Das deutsche Mobilfunk-
Forschungsprogramm (DMF)
Die Befürchtung, dass Mobilfunk
krank machen könnte, war der Ausgangspunkt
eines breit angelegten
Forschungsprogramms, das unter der
Federführung des Bundesamts für
Strahlenschutz (BfS) Klarheit über
die Risiken hochfrequenter Wellen
bringen sollte. Insgesamt wurde für
das Projekt ein Etat von 17 Mio.
Euro bereitgestellt, der zur Hälfte
von der Bundesregierung (BMU)
und zur Hälfte von den Mobilfunkbetreibern
aufgebracht wurde.

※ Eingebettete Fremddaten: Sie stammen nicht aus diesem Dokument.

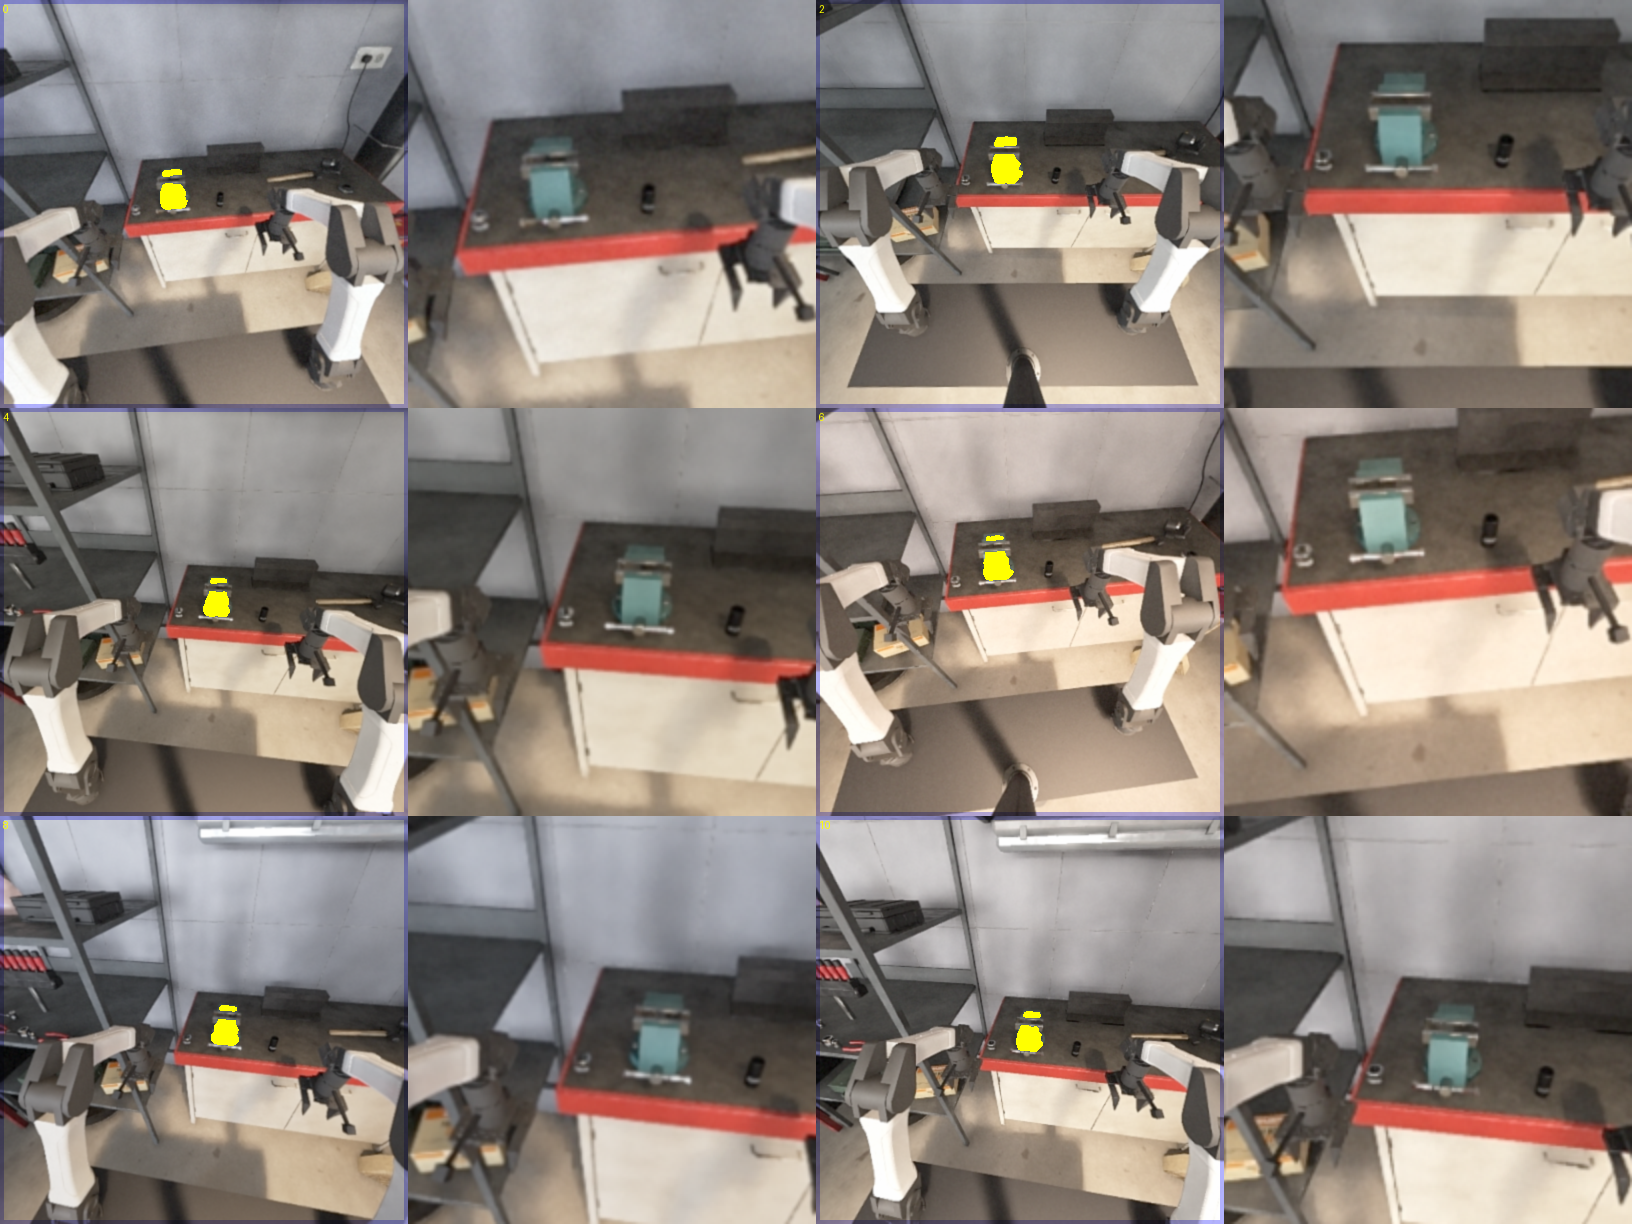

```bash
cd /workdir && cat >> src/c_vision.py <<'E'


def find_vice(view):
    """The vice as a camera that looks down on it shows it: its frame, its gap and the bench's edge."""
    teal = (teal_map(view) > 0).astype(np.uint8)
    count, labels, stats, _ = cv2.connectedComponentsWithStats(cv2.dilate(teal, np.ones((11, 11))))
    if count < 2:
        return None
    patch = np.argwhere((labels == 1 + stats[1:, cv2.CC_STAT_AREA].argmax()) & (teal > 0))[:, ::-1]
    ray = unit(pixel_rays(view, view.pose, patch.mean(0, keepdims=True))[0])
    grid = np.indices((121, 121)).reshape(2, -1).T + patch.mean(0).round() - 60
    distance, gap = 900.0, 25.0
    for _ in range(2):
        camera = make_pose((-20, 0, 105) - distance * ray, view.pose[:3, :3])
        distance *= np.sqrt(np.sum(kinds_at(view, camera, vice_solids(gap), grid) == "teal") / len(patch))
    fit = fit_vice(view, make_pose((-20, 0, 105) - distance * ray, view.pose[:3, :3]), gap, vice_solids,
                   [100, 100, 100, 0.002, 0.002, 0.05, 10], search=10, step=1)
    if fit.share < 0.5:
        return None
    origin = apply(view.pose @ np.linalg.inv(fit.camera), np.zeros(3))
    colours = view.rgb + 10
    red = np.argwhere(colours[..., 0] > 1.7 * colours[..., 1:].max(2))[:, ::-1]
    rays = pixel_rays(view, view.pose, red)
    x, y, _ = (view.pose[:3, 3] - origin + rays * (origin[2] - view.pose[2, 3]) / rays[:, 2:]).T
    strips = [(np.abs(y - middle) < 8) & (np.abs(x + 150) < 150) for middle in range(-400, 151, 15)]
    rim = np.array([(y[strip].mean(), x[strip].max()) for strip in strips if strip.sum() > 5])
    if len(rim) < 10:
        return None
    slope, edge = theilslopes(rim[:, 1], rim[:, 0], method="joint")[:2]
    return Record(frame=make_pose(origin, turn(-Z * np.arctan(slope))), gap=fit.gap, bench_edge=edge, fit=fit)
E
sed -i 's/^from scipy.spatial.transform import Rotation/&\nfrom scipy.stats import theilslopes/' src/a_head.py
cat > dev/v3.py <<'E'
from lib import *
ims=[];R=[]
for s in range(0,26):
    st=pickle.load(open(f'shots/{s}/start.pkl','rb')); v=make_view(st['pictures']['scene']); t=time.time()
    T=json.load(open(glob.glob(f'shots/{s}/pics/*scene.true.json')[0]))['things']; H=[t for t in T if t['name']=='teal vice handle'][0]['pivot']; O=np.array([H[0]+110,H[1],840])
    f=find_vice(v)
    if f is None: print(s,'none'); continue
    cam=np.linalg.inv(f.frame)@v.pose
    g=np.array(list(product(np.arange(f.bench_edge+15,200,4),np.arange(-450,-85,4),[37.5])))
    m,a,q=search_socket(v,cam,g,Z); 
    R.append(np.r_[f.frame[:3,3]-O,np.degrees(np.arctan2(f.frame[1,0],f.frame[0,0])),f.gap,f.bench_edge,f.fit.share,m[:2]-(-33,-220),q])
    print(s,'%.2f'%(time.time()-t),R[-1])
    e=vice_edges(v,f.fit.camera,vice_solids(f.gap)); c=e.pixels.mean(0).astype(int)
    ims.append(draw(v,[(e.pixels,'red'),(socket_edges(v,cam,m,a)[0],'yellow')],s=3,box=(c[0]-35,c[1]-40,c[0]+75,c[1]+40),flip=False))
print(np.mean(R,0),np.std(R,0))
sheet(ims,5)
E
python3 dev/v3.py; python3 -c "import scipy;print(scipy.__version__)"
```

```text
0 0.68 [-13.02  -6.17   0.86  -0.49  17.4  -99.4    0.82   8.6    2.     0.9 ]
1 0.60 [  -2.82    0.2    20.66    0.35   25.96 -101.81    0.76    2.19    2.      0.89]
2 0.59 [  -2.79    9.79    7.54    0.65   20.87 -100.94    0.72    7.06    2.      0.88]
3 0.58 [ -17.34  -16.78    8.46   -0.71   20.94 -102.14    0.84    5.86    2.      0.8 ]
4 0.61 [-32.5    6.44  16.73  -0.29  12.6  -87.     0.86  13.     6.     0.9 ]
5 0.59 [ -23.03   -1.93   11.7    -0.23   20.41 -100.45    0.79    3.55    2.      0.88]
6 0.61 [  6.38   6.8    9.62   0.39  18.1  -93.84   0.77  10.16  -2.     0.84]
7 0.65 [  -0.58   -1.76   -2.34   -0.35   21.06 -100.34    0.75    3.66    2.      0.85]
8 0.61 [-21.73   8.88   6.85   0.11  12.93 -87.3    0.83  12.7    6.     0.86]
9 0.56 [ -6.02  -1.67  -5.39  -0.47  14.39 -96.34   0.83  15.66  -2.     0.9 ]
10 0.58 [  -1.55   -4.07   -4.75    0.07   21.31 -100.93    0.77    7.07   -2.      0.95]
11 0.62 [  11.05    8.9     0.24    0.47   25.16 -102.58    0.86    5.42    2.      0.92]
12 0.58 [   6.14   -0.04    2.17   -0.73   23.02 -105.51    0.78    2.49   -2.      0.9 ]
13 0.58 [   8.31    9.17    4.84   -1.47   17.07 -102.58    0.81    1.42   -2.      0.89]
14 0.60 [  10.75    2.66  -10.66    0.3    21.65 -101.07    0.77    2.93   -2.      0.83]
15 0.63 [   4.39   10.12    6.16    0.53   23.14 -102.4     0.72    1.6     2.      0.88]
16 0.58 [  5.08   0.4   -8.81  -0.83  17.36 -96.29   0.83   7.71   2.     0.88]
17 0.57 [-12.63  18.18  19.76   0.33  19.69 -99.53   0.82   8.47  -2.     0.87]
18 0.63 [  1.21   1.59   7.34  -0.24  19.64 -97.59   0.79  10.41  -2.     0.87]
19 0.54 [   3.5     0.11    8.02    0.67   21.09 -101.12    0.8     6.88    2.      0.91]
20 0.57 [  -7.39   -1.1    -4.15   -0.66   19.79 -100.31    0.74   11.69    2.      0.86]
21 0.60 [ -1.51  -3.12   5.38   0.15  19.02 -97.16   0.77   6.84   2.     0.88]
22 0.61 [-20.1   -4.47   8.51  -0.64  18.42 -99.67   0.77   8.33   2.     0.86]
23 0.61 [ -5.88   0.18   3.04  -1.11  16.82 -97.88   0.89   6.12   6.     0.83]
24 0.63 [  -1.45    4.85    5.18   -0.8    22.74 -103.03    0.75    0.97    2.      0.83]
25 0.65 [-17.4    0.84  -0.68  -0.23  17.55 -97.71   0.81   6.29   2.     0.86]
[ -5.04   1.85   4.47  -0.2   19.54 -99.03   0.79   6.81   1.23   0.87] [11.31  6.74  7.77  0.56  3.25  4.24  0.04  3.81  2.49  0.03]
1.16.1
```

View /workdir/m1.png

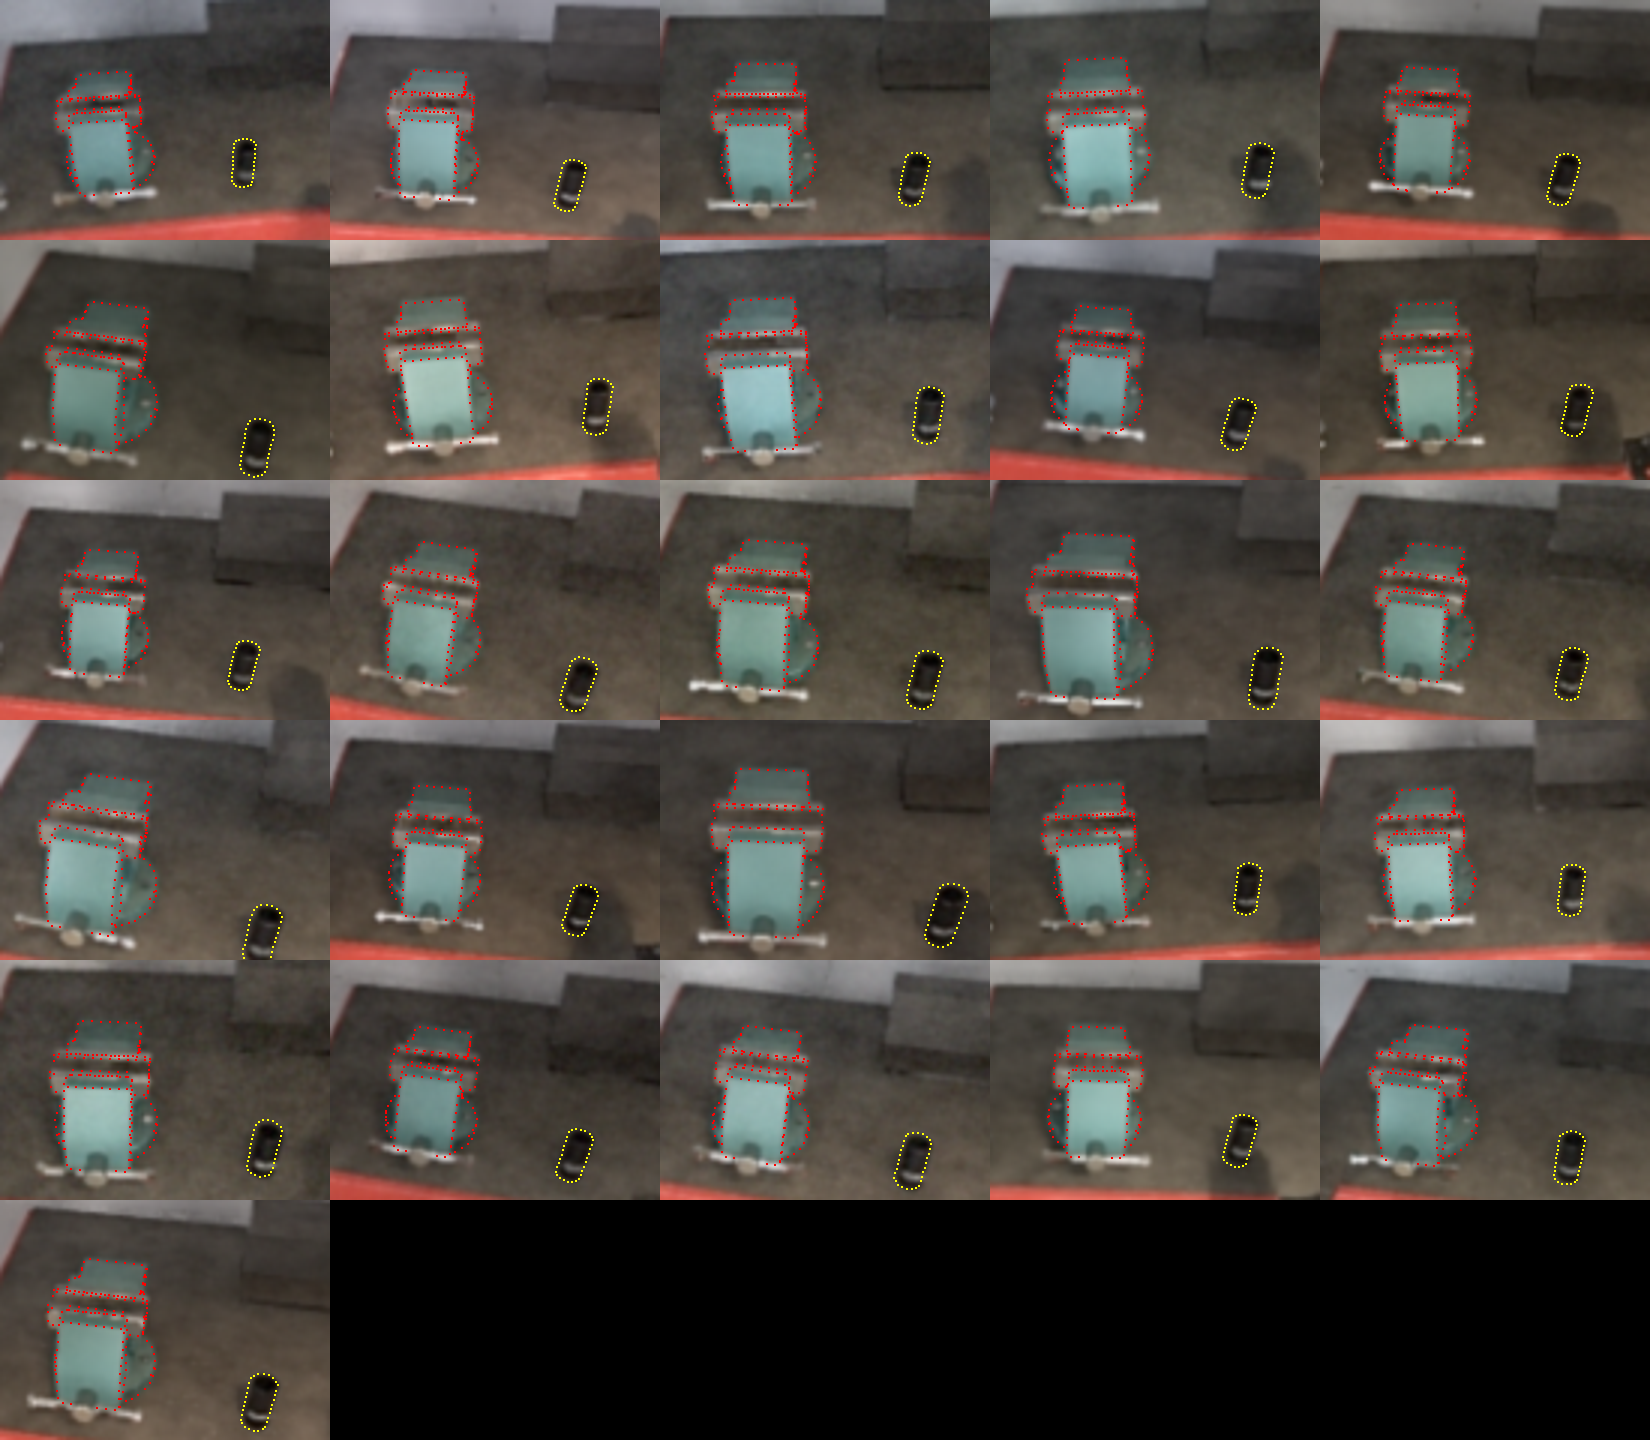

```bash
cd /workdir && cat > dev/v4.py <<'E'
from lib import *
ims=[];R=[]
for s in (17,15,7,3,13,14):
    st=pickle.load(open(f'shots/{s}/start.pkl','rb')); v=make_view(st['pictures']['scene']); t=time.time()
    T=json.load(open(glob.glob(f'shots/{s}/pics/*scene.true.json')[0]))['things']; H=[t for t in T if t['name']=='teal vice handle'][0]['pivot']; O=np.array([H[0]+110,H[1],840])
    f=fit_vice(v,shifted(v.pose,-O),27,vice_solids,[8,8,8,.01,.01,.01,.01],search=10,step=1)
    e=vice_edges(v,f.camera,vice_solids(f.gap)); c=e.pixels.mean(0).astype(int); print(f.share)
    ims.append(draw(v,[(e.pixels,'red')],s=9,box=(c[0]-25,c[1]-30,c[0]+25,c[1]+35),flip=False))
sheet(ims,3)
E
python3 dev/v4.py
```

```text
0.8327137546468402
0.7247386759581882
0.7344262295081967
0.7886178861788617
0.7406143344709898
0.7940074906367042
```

Letztere
hatten sich im Jahr 2001 nach
einer Anhörung im deutschen Bundestag
hierzu „freiwillig“ verpflichtet.
Um Vorwürfe zu vermeiden, es
werde einseitig geforscht, oblag die
Auswahl, welche Forschungsaufträge
vergeben werden sollten, nach
Auskunft des BfS alleine dieser Behörde.
Geforscht wurde unter dem Namen
DMF (Deutsches Mobilfunk
Forschungsprogramm), das 4
Schwerpunkte enthielt: Biologie,
Dosimetrie, Epidemiologie und Risikokommunikation. (...)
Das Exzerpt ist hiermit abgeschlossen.